La valise introuvable

NUIT TERRIBLE

Maryse est rassurée : il est trop tard maintenant pour qu’on la poursuive. Durant un bon quart d’heure elle a monté la garde derrière un pan de mur sans voir âme qui vive à l’horizon. Les ruelles désertes, obscures, l’impressionnent beaucoup. Pourtant, malgré sa fatigue et ses angoisses, Maryse est heureuse : heureuse de se sentir libre et hors de danger, loin d’un ivrogne de père ou d’un redoutable locataire.

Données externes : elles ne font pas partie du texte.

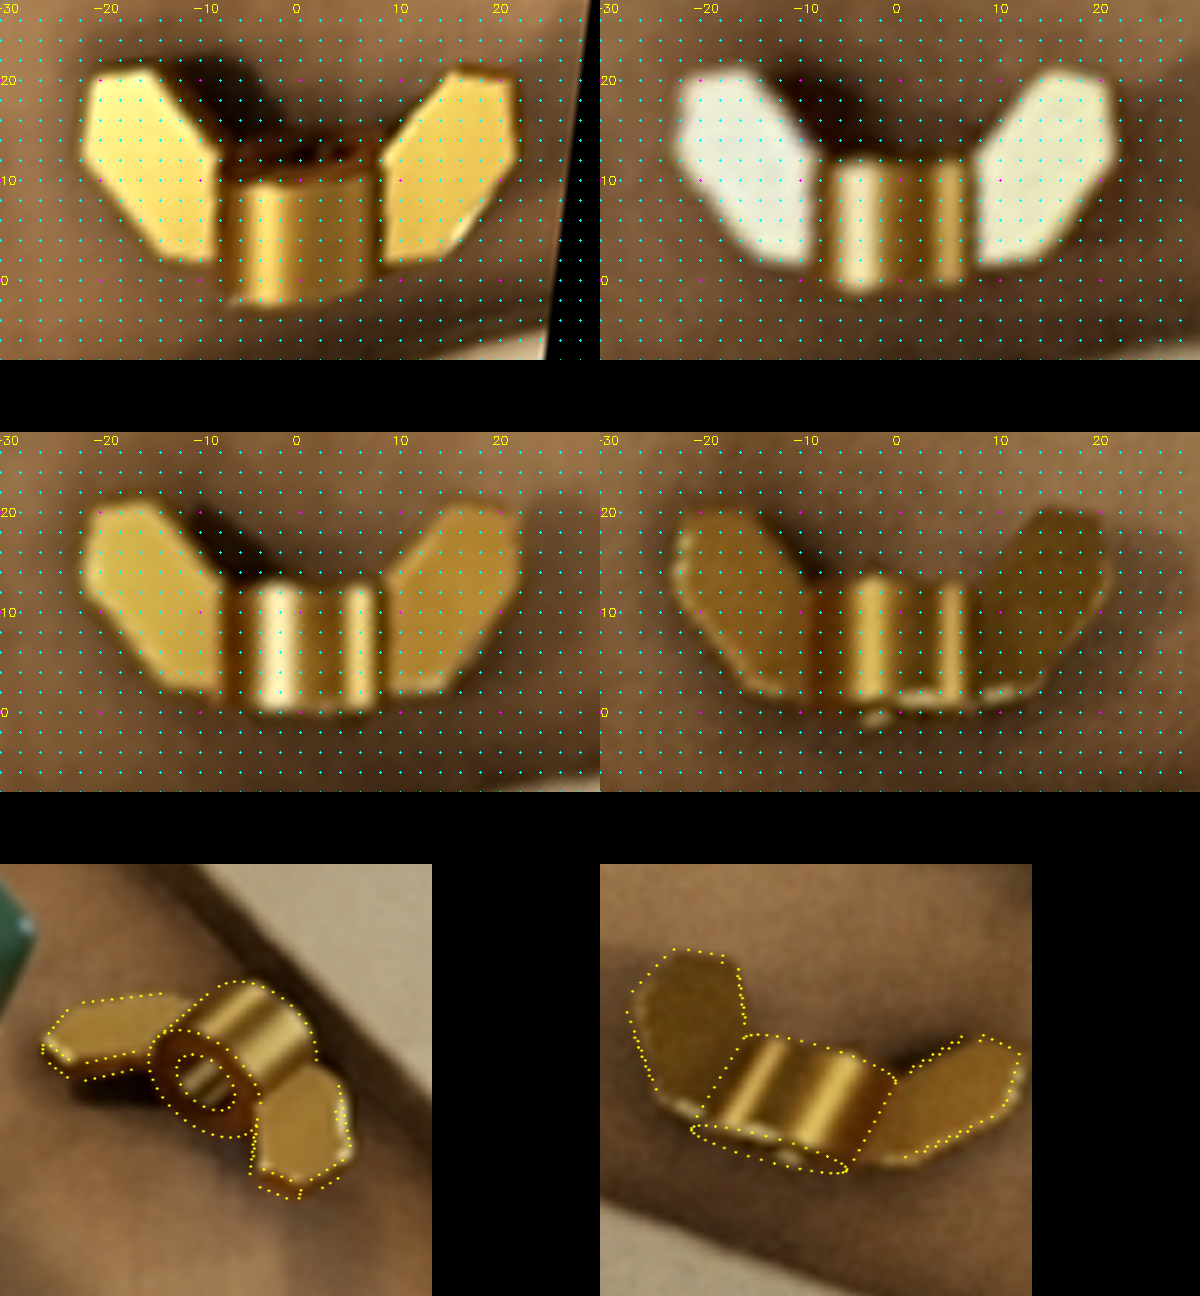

L’enfant n’ose réfléchir à ce qu’elle doit faire : la ville est absolument déserte et il est impossible de trouver, à une heure pareille, la bonne âme qui vous tirera d’affaire. D’ailleurs, les gens qui rodent la nuit ne sont pas les plus sûrs. Quant aux hôtels, c’est trop cher pour y songer.

— La gare ! Peut-être sera-t-elle encore ouverte et peut-être me permettra-t-on de trouver abri dans un coin de la salle d’attente. C’est pas toujours très sympathique ; ça sent le tabac et ça grouille de monde, mais on a quand même un toit !

La gare ! la gare ! — Certes, c’est une excellente solution, pourvu qu’on la trouve, cette gare. On peut tourner longtemps dans les rues sans la voir. D’ordinaire, les coups de sifflets et le roulement assourdi des wagons sur les rails vous guident dans la nuit, mais depuis que la grève sévit, toute activité a cessé sur les voies.

— Oh ! Je finirai bien par la dénicher. L’enfant a bon moral. Il faut tomber dessus, voilà tout. Et puis ça coûte pas cher de demander son chemin à la première personne venue.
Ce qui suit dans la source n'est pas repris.